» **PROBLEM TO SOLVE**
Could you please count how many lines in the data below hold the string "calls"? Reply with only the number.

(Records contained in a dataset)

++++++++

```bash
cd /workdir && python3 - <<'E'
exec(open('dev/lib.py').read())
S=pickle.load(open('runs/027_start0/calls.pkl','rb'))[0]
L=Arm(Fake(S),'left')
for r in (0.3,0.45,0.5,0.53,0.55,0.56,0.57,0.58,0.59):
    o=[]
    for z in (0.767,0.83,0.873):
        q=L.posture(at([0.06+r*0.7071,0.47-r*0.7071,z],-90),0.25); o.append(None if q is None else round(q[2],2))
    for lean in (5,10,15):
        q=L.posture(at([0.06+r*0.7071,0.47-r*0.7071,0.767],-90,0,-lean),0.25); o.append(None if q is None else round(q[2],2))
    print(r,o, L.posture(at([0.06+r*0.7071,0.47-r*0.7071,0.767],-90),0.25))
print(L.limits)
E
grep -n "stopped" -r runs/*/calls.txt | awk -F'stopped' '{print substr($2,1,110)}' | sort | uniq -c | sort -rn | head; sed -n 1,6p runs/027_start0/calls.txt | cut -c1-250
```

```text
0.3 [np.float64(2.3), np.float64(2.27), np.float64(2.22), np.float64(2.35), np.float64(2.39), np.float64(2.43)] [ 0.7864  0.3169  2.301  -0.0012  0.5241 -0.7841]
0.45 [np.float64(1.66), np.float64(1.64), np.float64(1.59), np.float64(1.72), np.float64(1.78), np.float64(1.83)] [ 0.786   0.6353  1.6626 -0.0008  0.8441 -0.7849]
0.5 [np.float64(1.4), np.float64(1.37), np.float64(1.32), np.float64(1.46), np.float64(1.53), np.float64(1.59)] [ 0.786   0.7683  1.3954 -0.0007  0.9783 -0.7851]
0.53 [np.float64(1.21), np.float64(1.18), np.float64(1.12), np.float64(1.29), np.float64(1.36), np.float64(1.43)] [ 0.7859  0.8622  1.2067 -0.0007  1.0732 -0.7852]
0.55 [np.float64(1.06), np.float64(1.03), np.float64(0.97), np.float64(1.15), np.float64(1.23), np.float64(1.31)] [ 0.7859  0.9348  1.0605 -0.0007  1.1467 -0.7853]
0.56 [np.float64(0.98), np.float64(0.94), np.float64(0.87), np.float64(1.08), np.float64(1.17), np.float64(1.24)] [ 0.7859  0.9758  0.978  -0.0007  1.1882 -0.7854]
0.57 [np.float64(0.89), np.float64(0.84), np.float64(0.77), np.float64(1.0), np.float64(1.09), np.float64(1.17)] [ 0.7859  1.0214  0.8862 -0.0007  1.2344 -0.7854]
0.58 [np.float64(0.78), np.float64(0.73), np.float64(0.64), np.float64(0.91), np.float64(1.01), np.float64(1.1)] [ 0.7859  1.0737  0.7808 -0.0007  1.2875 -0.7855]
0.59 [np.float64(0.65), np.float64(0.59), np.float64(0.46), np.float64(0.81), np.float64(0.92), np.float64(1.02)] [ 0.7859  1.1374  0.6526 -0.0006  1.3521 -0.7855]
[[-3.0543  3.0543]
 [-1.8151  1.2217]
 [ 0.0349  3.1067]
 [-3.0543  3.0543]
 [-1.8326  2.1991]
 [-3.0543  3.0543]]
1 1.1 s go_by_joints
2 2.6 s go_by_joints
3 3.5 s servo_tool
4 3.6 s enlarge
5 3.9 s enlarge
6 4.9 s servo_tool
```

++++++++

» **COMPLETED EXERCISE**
2